Соломенная Сторожка (Две связки писем) - [196]
Он не ошибался, но он был не совсем прав, этот человек, все еще юношески стройный, с карими смеющимися глазами, совершенно седой, но красиво седой, с легким стальным отливом, как, бывало, у свежих стариков девяностых годов, когда еще мыли голову подсиненной водой. Не совсем он был прав, Феликс Вадимович Волховской, он тоже познал и тюрьму, и ссылку, и острое, свистящее напряжение побега.
Его привлекали по делу Нечаева, а он – ни сном ни духом. Были питерские застенки, были и московские.

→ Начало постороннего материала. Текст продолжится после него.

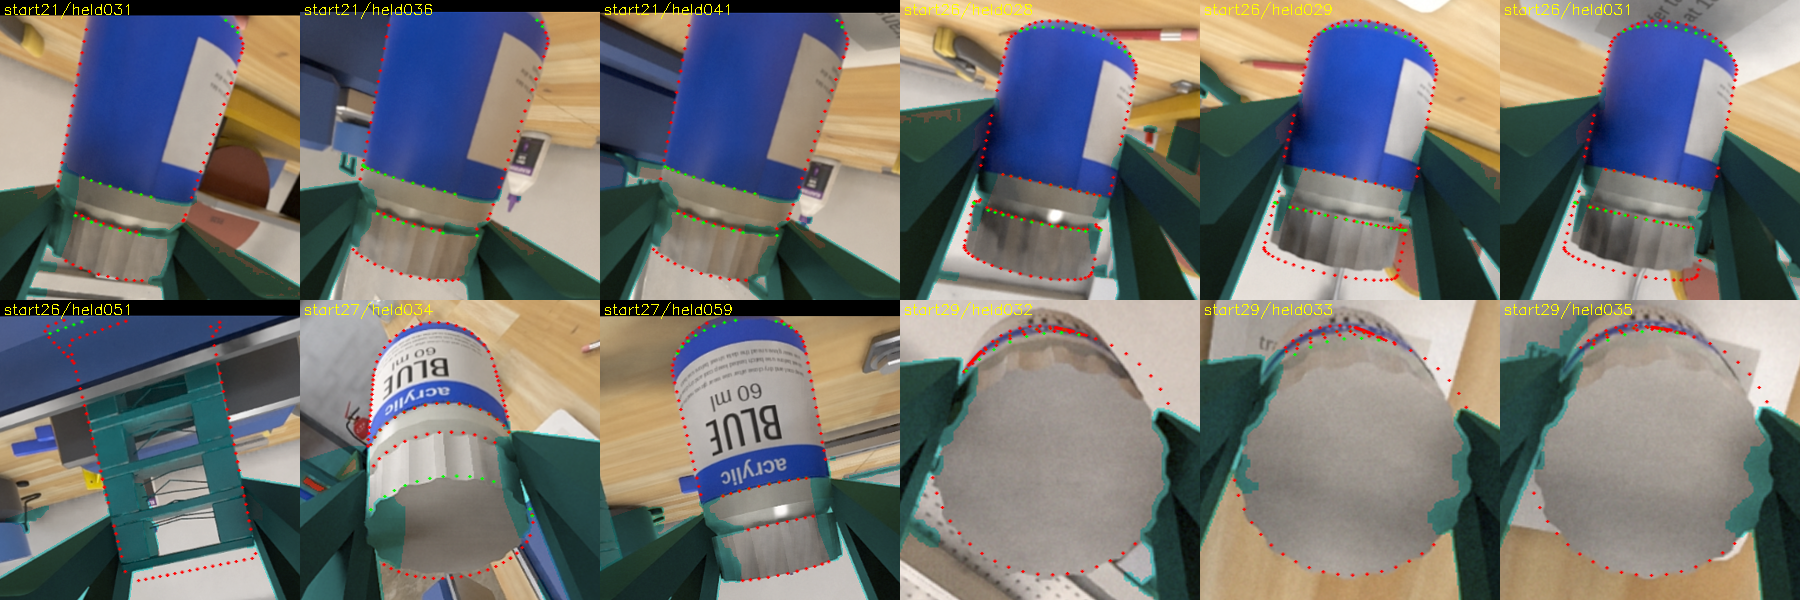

В Москве его пытался вызволить брат Германа – скромница Всеволод, да в сердце-то отвага львиная, – напал на конвой и был схвачен. А ссылка в Кяхту, в пограничную Кяхту? Пыльные ветры, пыльная тоска. Волховской повторил побег Бакунина: из Старого Света в Новый, через два океана. Не так-то легко досталось в Лондоне, когда со Степняком-Кравчинским поднимали они «Фонд вольной русской прессы» – редакцию, типографию, книжный склад… Герман считает себя отпетым здоровяком, а он, Волховской, считает себя отпетым весельчаком, да так ли уж весело в эмиграции, без надежды увидеть родину… И все же, и все же чего стоят его мытарства в сравненье со смертным приговором, с вечным заточением, – чего они стоят в сравненье с искусом Германа, с его громадно-долгим отсутствием?.. «А при мне их не было…» Ох, многого при тебе не было, брат мой Герман. Вот этот парк, вот там праздновали Первое мая, и твой покорный слуга приветствовал английских пролетариев от имени русских рабочих, но ведь и от твоего имени тоже, потому что никто из нас не был членом Генерального совета Интернационала, а ты был, как и мой сосед на трибуне – старик Энгельс. Он всегда спрашивал, нет ли новостей, не слыхать ли о тебе, он и Тусси, Тусси Маркс…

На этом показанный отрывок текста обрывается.